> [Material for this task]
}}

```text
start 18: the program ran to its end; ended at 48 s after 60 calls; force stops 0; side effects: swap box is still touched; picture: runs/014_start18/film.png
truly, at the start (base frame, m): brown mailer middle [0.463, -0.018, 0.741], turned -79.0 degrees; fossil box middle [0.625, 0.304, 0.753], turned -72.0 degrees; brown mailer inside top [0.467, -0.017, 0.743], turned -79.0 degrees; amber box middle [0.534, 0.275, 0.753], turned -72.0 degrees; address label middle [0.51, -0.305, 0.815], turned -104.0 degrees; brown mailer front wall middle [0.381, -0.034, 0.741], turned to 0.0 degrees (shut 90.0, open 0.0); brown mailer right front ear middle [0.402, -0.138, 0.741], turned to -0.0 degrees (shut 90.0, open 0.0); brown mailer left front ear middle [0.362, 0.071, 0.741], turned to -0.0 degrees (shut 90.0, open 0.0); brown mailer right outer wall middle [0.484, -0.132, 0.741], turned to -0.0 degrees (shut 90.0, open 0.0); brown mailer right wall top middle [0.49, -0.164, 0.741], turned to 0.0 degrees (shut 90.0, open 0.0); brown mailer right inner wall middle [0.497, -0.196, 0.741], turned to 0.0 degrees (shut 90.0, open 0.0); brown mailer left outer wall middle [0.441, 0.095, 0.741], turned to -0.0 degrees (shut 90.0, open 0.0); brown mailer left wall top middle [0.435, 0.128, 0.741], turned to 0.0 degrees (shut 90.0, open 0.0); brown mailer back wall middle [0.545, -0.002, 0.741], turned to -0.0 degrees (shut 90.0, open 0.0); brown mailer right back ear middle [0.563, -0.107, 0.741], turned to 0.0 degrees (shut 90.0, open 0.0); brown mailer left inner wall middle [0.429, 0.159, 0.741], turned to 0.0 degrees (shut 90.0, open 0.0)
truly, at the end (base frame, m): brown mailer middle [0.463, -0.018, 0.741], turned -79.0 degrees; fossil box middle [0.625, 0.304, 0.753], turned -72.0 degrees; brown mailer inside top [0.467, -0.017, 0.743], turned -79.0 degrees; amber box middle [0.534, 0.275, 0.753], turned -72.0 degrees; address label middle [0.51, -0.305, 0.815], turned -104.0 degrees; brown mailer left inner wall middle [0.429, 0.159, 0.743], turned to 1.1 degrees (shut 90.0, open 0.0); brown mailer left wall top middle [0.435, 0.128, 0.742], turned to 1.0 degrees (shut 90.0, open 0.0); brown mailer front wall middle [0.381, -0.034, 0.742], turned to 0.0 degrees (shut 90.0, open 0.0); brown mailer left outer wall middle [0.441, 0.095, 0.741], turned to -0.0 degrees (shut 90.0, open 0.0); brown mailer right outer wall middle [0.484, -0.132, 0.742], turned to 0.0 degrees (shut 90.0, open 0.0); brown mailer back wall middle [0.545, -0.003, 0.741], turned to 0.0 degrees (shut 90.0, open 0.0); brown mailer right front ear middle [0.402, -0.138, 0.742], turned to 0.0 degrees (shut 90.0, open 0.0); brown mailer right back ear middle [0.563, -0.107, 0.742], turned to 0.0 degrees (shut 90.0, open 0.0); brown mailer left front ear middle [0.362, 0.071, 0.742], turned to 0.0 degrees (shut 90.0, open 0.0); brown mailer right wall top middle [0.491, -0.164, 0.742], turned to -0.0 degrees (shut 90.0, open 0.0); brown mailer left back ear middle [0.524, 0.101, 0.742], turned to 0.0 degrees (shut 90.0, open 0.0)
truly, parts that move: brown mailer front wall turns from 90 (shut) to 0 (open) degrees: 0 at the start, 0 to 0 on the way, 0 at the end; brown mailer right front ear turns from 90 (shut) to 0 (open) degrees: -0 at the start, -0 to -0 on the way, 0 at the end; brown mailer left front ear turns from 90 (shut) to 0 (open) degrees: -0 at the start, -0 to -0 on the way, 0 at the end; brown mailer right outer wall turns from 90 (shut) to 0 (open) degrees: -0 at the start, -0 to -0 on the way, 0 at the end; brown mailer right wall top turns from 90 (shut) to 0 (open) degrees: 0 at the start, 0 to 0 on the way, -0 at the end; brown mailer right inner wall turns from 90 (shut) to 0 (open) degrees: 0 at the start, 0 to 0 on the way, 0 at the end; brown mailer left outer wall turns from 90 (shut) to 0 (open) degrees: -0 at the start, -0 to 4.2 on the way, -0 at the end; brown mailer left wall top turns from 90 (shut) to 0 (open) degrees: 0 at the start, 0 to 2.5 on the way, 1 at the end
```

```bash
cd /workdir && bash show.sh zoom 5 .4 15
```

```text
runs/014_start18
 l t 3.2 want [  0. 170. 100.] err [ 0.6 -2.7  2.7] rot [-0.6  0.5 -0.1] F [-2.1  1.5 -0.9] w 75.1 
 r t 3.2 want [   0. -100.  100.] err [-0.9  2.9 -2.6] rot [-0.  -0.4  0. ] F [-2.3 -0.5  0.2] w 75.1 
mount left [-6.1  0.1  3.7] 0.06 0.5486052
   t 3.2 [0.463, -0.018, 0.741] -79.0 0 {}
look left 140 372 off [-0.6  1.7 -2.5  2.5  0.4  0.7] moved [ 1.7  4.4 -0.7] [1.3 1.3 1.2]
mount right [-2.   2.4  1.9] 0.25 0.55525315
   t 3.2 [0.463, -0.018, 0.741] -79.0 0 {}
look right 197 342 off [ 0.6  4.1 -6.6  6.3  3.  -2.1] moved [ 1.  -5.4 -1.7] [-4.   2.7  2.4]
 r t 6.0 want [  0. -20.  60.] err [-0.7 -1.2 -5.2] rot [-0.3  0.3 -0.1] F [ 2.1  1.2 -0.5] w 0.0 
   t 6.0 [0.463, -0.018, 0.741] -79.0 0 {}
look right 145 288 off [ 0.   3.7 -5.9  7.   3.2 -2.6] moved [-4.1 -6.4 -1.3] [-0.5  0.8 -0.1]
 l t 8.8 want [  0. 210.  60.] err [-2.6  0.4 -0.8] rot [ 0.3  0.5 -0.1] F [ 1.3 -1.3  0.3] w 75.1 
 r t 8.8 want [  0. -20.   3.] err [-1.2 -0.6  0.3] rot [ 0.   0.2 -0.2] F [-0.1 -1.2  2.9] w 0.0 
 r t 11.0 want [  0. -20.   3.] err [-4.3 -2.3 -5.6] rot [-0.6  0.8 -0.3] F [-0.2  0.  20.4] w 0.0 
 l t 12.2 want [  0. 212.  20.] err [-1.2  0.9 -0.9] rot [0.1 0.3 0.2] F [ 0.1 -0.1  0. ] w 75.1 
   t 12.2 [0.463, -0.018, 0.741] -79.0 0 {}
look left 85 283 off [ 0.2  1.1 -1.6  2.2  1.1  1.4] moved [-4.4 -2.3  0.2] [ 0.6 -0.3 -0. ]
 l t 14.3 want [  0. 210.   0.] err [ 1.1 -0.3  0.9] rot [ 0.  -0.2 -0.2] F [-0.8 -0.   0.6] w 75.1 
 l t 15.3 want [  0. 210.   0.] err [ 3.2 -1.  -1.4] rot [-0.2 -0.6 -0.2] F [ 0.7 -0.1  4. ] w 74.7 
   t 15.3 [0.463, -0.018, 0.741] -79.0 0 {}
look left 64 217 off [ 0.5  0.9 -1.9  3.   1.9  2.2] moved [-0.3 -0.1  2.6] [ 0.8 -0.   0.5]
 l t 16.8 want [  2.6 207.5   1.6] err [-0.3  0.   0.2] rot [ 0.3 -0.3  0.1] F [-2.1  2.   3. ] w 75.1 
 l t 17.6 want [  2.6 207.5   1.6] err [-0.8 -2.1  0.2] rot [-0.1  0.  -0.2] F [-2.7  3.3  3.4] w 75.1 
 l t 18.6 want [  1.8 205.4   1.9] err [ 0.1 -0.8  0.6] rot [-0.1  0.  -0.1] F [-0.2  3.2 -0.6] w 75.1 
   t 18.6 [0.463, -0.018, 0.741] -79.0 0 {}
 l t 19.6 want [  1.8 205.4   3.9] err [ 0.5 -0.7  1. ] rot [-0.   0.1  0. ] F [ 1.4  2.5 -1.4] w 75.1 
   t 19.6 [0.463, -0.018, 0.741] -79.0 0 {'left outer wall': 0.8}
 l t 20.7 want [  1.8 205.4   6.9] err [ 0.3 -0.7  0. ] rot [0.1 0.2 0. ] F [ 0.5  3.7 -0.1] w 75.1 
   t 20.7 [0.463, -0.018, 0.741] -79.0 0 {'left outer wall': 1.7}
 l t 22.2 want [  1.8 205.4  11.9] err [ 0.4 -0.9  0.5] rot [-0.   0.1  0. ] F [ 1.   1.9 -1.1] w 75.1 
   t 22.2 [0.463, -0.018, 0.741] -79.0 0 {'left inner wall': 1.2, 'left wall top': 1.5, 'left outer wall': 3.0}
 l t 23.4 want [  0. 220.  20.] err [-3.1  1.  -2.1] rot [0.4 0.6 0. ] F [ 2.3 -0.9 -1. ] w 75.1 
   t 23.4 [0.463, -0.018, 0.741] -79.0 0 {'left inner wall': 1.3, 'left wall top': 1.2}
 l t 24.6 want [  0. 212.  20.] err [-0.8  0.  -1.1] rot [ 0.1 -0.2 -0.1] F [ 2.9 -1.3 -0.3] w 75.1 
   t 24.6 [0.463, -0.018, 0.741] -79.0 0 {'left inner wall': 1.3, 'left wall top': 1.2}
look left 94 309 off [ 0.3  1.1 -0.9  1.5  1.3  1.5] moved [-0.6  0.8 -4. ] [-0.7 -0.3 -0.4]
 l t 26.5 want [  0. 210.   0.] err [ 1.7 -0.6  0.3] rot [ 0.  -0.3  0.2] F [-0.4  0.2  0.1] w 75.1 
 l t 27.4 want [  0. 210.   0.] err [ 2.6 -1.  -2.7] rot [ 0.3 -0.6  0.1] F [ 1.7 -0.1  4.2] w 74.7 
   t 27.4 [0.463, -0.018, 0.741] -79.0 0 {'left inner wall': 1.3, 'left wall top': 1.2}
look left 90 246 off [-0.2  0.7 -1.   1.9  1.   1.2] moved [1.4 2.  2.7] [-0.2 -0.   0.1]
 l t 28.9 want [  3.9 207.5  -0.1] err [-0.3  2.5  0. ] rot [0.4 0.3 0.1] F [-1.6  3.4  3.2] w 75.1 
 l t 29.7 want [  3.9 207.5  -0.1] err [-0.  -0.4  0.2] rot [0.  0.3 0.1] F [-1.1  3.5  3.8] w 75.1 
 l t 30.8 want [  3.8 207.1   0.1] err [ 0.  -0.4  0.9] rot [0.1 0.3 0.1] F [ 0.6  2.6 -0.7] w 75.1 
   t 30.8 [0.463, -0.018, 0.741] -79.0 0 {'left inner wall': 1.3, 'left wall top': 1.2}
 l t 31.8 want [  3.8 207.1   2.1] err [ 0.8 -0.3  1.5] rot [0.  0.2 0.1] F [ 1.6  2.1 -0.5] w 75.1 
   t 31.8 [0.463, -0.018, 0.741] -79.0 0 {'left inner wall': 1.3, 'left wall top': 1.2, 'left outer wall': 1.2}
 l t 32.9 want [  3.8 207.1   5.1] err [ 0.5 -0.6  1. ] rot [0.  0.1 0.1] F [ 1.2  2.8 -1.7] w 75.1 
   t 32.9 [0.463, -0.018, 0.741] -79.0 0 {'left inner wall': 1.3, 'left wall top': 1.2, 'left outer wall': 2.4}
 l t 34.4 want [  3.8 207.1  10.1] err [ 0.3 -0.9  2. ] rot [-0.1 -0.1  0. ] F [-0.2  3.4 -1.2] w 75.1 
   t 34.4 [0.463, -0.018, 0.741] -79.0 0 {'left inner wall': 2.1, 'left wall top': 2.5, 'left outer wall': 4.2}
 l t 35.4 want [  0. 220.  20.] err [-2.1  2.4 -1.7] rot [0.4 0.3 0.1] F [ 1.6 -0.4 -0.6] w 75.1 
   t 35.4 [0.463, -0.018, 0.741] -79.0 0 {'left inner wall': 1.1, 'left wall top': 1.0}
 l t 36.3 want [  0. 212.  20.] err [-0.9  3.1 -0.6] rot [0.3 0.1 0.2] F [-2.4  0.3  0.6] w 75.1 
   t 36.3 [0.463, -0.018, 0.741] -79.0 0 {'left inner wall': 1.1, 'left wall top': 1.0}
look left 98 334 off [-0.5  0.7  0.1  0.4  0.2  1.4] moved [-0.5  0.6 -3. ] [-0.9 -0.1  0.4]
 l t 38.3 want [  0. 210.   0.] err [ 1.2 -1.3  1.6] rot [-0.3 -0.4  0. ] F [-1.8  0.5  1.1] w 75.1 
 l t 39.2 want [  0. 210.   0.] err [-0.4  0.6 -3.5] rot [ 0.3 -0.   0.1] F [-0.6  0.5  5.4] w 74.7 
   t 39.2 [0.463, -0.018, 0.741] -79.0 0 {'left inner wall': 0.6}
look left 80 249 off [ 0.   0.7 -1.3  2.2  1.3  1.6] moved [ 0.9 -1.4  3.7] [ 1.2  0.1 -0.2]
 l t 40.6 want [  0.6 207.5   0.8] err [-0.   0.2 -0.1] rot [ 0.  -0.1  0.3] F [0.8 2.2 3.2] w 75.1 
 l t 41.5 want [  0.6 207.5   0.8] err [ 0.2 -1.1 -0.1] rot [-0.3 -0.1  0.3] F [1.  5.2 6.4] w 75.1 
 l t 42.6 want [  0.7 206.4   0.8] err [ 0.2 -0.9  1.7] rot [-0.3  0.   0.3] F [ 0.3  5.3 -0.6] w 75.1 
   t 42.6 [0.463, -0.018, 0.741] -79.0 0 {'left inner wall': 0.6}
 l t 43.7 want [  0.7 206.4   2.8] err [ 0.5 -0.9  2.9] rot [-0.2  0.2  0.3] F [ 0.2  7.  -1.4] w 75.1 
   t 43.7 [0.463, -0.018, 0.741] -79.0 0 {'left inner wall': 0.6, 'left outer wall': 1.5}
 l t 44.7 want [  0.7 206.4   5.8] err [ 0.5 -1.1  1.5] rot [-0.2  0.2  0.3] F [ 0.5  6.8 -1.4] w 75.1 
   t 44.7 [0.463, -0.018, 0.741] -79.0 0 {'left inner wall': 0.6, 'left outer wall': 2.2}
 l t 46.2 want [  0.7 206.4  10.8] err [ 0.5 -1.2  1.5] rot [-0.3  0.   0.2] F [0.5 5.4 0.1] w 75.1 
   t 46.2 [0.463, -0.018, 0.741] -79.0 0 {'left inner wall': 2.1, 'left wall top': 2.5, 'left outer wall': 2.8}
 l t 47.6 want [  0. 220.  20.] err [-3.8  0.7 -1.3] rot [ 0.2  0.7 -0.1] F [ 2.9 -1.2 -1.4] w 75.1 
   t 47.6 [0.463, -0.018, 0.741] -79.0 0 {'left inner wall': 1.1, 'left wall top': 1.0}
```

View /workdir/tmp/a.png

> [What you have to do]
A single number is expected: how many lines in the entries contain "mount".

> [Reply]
2